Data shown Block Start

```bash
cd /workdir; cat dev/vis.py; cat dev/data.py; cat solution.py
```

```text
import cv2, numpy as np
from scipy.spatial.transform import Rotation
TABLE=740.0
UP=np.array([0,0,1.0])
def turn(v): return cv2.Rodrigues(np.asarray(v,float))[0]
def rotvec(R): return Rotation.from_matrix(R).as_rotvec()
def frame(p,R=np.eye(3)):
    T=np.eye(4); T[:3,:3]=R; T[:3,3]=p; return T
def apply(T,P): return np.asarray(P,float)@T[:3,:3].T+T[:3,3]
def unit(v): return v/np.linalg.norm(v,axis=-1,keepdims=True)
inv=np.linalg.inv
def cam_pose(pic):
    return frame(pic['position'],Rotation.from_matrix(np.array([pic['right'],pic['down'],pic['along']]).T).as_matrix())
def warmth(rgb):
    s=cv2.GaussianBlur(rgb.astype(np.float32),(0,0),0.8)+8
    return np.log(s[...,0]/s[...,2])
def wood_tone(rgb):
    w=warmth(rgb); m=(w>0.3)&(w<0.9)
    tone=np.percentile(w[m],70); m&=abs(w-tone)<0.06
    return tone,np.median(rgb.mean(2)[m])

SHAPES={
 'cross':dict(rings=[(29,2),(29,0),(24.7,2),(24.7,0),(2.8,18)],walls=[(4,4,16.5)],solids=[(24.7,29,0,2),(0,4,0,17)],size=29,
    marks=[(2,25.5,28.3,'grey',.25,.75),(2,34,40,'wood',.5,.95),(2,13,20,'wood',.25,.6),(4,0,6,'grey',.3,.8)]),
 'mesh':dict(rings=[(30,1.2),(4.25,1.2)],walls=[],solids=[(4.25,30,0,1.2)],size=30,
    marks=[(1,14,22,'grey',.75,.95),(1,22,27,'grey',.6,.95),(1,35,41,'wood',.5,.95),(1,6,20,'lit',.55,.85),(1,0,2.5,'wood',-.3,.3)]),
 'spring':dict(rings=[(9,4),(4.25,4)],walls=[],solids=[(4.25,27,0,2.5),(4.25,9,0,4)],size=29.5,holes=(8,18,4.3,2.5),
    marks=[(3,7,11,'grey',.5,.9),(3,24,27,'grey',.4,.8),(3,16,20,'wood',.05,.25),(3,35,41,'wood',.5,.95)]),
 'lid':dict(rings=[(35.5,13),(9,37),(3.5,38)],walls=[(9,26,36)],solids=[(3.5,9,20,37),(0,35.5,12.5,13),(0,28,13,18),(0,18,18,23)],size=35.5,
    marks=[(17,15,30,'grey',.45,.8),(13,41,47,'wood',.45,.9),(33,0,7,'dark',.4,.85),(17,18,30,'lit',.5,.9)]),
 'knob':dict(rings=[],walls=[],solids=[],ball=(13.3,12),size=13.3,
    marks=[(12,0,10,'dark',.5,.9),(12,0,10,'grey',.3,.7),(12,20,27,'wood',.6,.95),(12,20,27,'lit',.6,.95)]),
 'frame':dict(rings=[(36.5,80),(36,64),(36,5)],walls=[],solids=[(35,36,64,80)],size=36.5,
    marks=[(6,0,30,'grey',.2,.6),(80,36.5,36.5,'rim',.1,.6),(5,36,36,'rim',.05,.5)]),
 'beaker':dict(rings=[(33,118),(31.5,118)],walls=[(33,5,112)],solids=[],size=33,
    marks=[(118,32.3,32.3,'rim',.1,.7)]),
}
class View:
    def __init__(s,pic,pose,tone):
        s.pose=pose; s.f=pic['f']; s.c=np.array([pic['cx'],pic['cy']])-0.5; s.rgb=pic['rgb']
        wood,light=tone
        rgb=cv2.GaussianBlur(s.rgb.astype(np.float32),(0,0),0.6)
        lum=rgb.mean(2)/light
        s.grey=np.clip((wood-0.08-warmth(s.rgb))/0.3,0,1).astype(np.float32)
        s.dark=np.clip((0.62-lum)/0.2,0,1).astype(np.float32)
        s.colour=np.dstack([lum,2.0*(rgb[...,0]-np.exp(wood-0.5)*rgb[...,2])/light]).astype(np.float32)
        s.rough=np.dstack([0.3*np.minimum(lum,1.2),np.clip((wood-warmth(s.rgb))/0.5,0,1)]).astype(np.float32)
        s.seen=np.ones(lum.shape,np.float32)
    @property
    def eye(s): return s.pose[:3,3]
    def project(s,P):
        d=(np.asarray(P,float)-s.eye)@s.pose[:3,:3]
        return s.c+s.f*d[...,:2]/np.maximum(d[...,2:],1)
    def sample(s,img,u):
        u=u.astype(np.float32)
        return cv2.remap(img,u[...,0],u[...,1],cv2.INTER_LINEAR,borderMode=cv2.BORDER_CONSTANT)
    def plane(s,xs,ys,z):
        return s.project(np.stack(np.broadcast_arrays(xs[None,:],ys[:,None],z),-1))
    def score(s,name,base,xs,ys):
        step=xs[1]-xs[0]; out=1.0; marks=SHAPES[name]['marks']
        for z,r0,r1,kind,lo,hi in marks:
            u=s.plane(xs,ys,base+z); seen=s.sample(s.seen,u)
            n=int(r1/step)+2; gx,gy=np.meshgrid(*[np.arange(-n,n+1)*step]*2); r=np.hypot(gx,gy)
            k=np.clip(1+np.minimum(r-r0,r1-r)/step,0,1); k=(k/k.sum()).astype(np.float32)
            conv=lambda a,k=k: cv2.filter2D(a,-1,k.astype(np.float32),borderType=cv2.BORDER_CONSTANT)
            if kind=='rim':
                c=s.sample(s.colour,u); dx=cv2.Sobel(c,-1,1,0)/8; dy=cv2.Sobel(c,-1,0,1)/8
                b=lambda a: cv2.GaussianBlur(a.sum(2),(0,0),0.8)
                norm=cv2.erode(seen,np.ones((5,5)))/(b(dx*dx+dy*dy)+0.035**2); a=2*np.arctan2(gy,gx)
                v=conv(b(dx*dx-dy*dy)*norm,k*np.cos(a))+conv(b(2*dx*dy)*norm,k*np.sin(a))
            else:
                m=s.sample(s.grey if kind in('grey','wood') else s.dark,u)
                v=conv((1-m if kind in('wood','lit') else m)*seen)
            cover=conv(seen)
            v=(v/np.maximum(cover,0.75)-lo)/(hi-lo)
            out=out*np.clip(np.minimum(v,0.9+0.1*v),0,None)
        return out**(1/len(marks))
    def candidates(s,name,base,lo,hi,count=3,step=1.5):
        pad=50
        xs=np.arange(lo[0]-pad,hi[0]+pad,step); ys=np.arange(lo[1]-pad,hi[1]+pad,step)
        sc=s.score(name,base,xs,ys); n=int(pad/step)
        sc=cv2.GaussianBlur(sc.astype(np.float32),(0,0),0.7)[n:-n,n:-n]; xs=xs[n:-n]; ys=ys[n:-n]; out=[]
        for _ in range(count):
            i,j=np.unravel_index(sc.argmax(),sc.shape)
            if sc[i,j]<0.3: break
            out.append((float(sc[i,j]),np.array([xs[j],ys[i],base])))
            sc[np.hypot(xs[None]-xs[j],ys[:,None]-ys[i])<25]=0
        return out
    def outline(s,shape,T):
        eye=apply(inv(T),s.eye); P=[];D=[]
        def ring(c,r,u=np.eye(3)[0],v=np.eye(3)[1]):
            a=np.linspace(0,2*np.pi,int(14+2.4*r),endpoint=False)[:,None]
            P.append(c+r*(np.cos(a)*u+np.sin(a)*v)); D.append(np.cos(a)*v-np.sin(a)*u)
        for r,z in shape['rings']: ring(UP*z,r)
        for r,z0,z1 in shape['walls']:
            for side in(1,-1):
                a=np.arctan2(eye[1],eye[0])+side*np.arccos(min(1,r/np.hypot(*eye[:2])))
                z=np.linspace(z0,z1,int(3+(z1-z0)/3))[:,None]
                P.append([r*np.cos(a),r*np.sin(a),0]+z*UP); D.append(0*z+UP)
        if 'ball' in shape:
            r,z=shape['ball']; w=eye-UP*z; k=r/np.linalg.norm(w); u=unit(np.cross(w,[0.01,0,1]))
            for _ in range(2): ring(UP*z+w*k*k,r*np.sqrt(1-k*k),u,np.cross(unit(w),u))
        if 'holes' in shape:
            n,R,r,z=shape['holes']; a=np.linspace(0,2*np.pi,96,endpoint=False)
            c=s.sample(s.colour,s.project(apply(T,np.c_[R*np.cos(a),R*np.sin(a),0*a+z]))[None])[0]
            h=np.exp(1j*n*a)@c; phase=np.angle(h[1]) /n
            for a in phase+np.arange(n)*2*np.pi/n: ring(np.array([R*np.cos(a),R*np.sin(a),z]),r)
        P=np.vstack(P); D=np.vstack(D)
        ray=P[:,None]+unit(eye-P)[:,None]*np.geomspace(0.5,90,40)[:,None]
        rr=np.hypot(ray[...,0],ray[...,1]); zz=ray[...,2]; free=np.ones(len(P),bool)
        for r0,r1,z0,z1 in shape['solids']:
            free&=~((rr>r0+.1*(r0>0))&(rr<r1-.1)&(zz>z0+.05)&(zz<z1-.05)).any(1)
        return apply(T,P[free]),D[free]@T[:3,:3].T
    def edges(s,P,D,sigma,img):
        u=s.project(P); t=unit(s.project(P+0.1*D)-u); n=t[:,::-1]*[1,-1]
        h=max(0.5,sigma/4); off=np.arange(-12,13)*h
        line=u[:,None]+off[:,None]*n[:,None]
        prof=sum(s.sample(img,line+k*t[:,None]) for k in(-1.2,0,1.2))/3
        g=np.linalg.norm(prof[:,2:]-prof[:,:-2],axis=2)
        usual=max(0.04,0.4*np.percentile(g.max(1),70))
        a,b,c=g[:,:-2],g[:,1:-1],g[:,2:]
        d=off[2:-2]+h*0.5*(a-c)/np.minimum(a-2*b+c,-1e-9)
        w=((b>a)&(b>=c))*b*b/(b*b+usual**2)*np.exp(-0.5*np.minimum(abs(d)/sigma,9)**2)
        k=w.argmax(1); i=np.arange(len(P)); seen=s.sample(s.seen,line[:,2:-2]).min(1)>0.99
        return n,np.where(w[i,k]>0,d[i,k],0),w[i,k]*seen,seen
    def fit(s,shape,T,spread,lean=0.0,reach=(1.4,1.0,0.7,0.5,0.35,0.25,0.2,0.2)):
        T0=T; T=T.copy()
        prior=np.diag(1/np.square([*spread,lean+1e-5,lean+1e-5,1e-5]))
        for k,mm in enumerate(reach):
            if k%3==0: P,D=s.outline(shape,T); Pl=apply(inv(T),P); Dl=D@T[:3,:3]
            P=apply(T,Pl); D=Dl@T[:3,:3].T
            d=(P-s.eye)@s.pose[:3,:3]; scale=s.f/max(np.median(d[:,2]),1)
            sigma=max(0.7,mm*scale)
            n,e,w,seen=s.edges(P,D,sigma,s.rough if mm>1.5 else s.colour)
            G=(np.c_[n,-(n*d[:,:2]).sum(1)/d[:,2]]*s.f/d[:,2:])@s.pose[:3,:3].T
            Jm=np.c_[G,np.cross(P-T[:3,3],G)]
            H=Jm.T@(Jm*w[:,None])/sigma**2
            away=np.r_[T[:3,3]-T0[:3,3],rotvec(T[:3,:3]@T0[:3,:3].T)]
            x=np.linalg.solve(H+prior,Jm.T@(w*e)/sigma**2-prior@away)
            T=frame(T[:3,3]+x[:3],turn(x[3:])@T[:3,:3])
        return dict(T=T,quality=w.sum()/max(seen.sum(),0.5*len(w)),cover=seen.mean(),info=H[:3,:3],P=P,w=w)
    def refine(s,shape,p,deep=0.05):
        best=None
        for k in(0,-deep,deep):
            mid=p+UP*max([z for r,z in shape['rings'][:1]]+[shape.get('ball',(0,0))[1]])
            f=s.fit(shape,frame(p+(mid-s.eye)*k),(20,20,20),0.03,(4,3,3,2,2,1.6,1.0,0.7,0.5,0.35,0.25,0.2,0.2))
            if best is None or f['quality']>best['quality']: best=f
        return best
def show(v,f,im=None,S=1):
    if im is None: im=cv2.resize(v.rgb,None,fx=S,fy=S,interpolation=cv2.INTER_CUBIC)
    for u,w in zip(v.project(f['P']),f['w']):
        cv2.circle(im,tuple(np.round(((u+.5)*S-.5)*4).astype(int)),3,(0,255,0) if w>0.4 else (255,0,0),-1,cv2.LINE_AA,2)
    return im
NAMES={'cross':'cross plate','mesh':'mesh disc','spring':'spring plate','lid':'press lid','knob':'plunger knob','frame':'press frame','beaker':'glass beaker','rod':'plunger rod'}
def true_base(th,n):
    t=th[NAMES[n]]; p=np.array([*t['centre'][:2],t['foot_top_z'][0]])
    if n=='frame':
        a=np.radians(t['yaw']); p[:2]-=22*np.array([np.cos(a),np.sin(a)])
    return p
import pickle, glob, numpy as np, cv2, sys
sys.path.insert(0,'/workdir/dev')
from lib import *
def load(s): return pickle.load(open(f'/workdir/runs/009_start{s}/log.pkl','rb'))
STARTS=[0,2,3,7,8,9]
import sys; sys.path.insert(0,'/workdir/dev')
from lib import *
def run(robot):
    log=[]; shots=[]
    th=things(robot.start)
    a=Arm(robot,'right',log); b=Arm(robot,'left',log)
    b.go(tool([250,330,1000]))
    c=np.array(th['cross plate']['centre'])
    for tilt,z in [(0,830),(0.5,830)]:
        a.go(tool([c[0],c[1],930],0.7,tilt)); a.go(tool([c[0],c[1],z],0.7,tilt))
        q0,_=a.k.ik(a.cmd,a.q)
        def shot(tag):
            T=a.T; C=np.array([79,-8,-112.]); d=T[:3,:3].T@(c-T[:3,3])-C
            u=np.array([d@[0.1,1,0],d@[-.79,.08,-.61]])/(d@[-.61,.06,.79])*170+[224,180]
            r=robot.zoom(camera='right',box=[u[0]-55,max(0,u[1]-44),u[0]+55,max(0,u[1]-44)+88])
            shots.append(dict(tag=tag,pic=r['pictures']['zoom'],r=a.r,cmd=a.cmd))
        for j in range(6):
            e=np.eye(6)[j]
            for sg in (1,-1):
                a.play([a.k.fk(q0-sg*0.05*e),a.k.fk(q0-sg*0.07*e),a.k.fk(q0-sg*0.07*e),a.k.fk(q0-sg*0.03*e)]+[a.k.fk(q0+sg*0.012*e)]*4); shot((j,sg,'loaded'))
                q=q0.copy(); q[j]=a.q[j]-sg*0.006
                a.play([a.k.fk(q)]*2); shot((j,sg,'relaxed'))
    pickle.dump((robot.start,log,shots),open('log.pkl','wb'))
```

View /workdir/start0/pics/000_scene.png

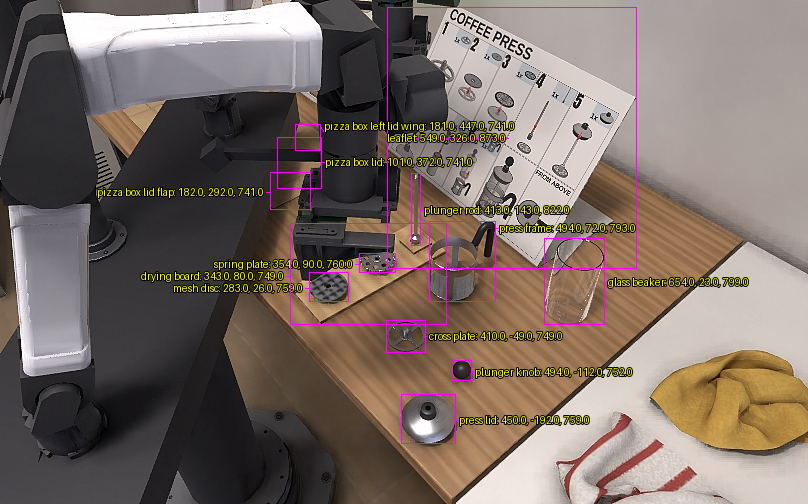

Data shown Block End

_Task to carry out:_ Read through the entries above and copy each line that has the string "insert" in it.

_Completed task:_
sys.path.insert(0,'/workdir/dev')
import sys; sys.path.insert(0,'/workdir/dev')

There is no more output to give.